I'm typically searching across architectures. Within each architecture, I implement something like the following algorithm
- Initialize L2 penalty AKA weight decay parameter $\lambda$ at something large. Initialize parameters
- Train network to approx convergence
- Check performance against test set, save OOS error to vector
OOS_err_vec
- If the last 3 or 4 entries of
OOS_err_vec
are greater than the minimum of OOS_err_vec
return the network that reached the minimum. If not:
- $\lambda \leftarrow \lambda \div 2$, go to step 2, starting with parameters from last network
Good points about this approach:
- It seems to work fairly well, most of the time
- Convergence is quick with a large $\lambda$, which is where you start
- You don't need to start from scratch when trying a new value of $\lambda$
Bad points about this approach:
- Starting with heavy penalization can set all your parameters to something close to zero, and this can mean that they get "stuck". Using ReLUs or leaky ReLUs helps. I've found however that starting from high $\lambda$ and halving tends to work better than starting from low $\lambda$ and then doubling -- I get to lower values of the loss function for any given $\lambda$, and OOS performance is better.
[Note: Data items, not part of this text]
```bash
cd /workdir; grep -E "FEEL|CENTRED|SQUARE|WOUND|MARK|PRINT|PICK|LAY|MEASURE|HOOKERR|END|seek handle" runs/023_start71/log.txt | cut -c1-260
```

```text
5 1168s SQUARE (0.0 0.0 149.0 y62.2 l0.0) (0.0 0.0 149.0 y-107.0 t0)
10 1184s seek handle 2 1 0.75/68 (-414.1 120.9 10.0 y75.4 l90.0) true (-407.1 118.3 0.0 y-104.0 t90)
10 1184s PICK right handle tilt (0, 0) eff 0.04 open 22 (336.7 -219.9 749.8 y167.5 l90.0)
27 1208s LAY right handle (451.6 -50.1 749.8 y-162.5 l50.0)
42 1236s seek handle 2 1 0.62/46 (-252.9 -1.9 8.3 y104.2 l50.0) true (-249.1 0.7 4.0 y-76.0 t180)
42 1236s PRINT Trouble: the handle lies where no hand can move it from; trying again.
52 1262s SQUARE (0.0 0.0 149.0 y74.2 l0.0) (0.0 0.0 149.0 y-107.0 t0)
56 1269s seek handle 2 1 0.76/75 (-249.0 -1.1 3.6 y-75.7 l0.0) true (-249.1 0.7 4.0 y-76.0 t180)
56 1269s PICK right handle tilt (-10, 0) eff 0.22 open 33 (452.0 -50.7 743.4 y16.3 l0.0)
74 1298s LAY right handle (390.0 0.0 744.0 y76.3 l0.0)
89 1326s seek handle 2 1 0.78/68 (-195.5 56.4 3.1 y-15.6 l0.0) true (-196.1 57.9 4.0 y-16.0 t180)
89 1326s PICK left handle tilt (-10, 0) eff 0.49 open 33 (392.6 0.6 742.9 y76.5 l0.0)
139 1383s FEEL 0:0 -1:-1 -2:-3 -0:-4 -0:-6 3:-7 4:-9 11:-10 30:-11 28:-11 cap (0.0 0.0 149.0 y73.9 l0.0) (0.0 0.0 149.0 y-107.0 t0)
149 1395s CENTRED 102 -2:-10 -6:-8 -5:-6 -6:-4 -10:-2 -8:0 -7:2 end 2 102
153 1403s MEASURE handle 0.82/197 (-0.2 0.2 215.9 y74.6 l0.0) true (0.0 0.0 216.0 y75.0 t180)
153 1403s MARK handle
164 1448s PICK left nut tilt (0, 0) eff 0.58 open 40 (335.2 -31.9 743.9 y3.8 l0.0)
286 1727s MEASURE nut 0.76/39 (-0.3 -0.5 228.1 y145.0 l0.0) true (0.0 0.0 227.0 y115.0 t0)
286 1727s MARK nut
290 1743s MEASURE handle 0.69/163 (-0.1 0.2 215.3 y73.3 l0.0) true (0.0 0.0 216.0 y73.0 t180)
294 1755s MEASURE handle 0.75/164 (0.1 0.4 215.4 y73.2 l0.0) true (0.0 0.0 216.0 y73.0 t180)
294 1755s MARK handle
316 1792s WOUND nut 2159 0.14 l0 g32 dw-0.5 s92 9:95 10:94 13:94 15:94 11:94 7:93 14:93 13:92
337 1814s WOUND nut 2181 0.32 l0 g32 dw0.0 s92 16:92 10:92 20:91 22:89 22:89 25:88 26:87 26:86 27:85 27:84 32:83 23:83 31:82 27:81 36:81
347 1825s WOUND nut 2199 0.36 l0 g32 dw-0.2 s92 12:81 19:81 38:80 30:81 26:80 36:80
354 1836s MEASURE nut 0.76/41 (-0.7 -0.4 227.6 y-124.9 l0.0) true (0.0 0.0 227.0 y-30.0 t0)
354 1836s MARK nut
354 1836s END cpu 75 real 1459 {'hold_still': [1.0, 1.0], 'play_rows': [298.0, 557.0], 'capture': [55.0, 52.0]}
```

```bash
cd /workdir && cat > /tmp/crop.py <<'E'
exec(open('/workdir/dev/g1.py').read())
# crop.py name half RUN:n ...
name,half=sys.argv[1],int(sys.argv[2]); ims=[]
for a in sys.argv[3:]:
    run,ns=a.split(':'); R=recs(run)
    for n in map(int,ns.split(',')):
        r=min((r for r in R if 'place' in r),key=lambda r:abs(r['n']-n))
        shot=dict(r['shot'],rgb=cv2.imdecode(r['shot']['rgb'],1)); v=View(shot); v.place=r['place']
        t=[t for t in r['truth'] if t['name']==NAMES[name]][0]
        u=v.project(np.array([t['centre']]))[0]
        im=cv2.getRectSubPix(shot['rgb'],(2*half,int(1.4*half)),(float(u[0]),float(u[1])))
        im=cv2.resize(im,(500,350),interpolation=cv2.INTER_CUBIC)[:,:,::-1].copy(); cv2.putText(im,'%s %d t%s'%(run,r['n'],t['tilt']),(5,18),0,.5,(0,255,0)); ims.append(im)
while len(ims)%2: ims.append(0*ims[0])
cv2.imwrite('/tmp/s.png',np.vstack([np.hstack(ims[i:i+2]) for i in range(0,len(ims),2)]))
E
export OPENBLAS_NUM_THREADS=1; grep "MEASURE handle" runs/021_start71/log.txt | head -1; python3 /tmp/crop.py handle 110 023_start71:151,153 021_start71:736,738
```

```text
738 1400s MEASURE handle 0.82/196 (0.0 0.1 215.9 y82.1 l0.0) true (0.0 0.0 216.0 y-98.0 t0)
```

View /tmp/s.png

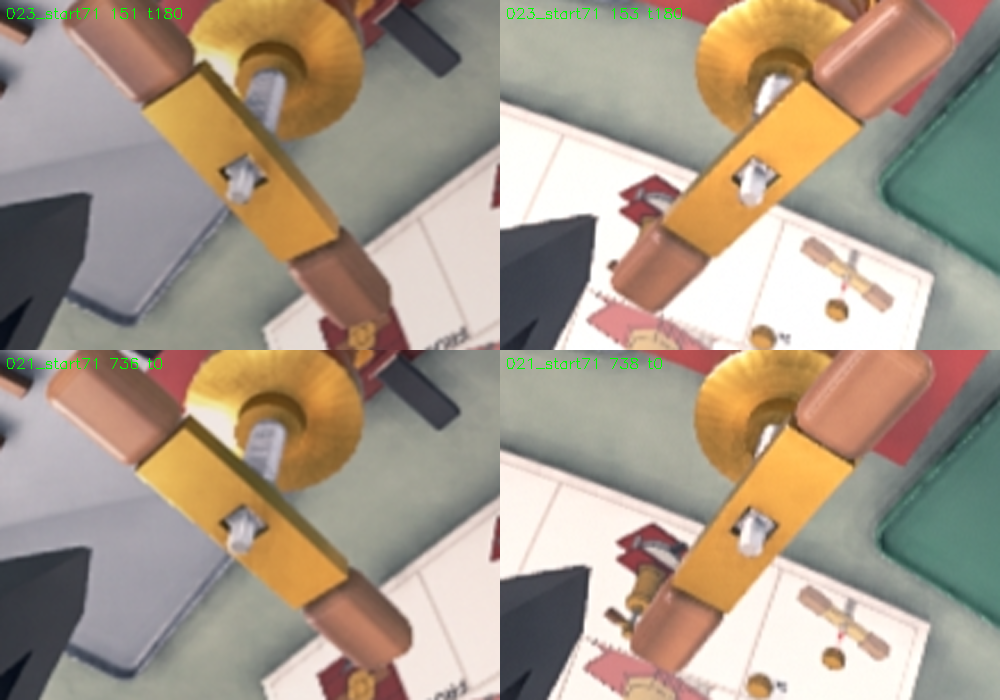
I apply that algorithm across a grid of architectures. Typically I'll choose 64 total architectures, and fit each of them in parallel on a AWS instance with that many cores (one can save lots of money using spot instances in place of on-demand instances, and rarely do the prices spike. Just set up your AMI how you want it.)
Then, I have 64 fitted neural nets. I simply take the best few and average their predictions. Doing so turns a chore -- tuning hyperparameters -- into something that benefits you -- model averaging reduces variability. What's more, I lose outliers by setting to NA any model-wise predictions that are way beyond what their colleagues predict.
My context: I'm using this package on continuous-outcome, repeated-observation data, to do forecasting on a system where there isn't a lot of temporal autocorrelation in the data-generating process, in the sense that last period's outcome doesn't determine this period's outcome (though they are correlated).
I hope others post their approaches -- I'd be eager to pick up some ideas.